Create Your Own DeepMind Barkour Robot

Exploring Google-DeepMind’s Barkour Project
Google-DeepMind is making significant advancements in the world of robotics through its Barkour project. This initiative focuses on quadruped robots that can rival the agility of real dogs. One exciting development is that the hardware designs for these robots have been made openly available to the public.
Meet the Barky Robots
The Barky robots are designed specifically for studying “animal-level agility.” These agile quadrupeds are not only impressive to watch, but they are also replicable. Interested individuals can access the necessary hardware information from the Google-DeepMind Barkour Robot repository on GitHub. This repository contains a variety of resources, including:
- CAD designs
- PCBA (Printed Circuit Board Assembly) designs
- Assembly instructions
The project is licensed under the Apache 2 license, allowing for easy replication. While the core software, including firmware and low-level coding, is available, higher-level artificial intelligence (AI) code is not included. However, Google-DeepMind has made it easier for developers to create their own software solutions.
The Barkour Agility Course
Since the onset of the Barkour project in 2022, researchers at Google-DeepMind have been working to establish benchmarks for comparing the performance of robotic quadrupeds. They created an agility course inspired by real dog agility competitions. This course features several challenges, such as:
- A pause table
- Weave poles
- An A-frame climb
- Jump obstacles
These challenges require the robots to navigate the course effectively while achieving the best time. The research team devised two main approaches to evaluate performance on this agility course:
Approach One: Specialist Locomotion Skills
In the first approach, researchers trained the robots using reinforcement learning techniques. This focused on developing specialized locomotion skills, which were then combined with a high-level navigation controller.
Approach Two: Generalist Locomotion Policy
The second method involved distilling the specialized skills into a Transformer-based generalist locomotion policy. This approach enables the robots to adapt to various terrains and modify their gait based on environmental conditions and their internal states.
Through these techniques, the custom-built quadruped robot called "Barky" was able to complete the course at approximately half the speed of a live dog, showcasing its capabilities in intricate navigation tasks. This performance was verified by training real dogs to undertake the same course.
Further Resources
For those interested in diving deeper into the details, the findings are documented in the paper titled "Barkour: Benchmarking Animal-level Agility with Quadruped Robots." A video summary is also available for a quick overview.
Additional Robotics Collections
Barkour is also featured as a part of the MuJoCo menagerie, a collection of high-quality, open-source robot models designed for the MuJoCo physics engine. This collection includes various quadruped simulations, such as:
- Unitree Go
- Anybotics ANYmal
- Boston Dynamics Spot
These resources serve as valuable tools for researchers and developers in the robotics community.

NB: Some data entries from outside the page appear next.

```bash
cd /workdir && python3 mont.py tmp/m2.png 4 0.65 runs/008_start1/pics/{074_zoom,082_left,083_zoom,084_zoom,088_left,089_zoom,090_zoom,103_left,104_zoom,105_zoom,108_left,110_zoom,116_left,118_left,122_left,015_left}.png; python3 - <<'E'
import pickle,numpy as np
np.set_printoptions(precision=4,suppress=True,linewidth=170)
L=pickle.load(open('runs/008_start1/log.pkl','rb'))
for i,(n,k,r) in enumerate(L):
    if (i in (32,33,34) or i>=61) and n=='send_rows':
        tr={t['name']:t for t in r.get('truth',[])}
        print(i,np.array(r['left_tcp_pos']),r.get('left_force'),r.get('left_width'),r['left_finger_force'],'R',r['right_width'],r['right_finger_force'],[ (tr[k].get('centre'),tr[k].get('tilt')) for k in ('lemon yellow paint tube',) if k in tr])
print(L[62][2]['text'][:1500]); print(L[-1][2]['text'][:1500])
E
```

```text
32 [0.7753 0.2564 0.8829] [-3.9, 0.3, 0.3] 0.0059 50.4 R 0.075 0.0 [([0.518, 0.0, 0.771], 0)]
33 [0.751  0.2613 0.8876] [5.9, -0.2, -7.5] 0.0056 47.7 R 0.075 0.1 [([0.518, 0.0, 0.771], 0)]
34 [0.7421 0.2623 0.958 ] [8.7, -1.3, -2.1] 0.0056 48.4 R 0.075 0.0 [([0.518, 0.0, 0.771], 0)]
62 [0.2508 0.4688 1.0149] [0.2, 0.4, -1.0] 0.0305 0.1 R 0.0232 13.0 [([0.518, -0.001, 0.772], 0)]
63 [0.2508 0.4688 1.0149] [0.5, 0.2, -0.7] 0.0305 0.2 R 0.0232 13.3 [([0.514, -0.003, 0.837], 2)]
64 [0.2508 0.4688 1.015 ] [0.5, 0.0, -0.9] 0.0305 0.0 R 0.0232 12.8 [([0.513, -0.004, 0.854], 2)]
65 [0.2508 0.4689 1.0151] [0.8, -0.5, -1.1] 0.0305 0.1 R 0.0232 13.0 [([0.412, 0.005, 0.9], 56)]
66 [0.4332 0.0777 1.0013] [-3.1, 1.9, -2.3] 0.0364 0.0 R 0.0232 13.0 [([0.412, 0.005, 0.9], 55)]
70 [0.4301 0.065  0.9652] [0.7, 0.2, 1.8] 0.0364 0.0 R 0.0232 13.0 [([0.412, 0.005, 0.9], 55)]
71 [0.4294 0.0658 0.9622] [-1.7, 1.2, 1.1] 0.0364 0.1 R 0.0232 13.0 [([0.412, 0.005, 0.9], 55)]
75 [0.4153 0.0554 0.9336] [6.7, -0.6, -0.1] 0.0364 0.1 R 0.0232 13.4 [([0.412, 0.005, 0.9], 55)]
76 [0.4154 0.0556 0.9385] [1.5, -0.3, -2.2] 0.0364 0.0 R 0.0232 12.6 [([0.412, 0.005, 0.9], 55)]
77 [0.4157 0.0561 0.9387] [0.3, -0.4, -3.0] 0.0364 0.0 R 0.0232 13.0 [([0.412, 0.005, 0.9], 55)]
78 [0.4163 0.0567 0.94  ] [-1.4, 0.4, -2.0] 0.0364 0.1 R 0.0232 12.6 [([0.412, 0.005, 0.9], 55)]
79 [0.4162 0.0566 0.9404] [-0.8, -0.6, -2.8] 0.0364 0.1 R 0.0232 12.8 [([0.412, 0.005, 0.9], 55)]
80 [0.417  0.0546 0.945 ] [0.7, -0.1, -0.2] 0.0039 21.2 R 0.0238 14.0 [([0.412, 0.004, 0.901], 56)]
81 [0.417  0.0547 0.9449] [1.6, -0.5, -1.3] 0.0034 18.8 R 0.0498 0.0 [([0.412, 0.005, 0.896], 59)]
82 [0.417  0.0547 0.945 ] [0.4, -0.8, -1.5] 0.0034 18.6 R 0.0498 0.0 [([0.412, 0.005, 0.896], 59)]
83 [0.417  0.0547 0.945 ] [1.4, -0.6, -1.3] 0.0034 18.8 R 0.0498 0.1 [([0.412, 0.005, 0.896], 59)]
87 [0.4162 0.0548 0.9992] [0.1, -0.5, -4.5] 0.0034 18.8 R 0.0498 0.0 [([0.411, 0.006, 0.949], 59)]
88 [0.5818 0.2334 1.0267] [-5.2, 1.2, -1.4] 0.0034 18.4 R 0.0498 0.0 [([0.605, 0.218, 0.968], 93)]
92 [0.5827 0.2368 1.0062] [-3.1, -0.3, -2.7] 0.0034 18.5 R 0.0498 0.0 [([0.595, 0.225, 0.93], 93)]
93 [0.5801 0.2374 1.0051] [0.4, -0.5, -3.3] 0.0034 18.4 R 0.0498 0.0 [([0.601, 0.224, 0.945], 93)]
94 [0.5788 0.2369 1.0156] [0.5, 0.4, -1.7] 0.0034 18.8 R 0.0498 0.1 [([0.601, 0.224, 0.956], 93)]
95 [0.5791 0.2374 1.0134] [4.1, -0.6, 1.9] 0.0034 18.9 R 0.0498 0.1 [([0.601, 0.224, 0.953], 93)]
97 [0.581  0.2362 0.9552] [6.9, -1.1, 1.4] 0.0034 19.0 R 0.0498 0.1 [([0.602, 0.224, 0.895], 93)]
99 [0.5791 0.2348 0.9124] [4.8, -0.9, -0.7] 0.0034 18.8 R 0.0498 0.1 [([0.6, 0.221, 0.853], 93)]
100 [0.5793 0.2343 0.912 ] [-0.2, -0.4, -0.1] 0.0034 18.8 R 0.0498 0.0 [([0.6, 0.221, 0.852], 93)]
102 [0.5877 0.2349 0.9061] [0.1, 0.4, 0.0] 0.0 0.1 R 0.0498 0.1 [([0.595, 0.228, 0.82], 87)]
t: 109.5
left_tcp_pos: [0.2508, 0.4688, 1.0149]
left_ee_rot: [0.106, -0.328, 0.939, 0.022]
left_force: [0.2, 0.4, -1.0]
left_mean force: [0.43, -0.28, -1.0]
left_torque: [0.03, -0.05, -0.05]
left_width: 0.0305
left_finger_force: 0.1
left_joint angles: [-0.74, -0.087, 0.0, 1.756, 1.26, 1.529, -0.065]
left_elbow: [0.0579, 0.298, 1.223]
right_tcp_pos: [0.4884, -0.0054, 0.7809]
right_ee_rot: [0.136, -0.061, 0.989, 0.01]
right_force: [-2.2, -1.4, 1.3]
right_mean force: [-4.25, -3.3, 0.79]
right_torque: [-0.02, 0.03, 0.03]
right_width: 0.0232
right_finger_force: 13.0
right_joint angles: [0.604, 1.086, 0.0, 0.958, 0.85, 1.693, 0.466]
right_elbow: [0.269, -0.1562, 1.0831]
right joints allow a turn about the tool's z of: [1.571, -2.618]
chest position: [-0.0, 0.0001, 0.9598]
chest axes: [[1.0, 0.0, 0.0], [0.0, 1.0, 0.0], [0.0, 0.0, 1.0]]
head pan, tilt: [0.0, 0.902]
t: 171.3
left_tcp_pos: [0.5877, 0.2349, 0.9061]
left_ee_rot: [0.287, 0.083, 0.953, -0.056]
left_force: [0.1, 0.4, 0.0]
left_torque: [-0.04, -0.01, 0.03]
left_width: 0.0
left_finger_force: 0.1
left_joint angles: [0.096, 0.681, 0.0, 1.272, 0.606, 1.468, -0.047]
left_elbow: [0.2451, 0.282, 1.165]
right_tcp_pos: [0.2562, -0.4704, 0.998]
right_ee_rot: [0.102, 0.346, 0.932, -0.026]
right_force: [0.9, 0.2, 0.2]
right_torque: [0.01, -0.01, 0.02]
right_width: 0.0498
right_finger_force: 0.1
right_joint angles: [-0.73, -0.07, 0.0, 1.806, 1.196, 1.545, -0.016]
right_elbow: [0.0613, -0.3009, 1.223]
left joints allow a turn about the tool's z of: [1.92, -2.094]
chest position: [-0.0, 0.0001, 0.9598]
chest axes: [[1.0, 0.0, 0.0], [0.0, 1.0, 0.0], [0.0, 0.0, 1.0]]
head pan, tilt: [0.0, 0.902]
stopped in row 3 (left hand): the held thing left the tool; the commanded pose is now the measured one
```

Where to Find More Information
For more insights, the following links are available:
- Barkour on GitHub
- MuJoCo Menagerie on GitHub
- Barkour Research Paper on arXiv (Link to be provided by the original source)
Whether you are a researcher, developer, or simply interested in robotics, the Barkour project offers a rich opportunity to explore the future of agile robotics, encouraging innovation and experimentation in the field.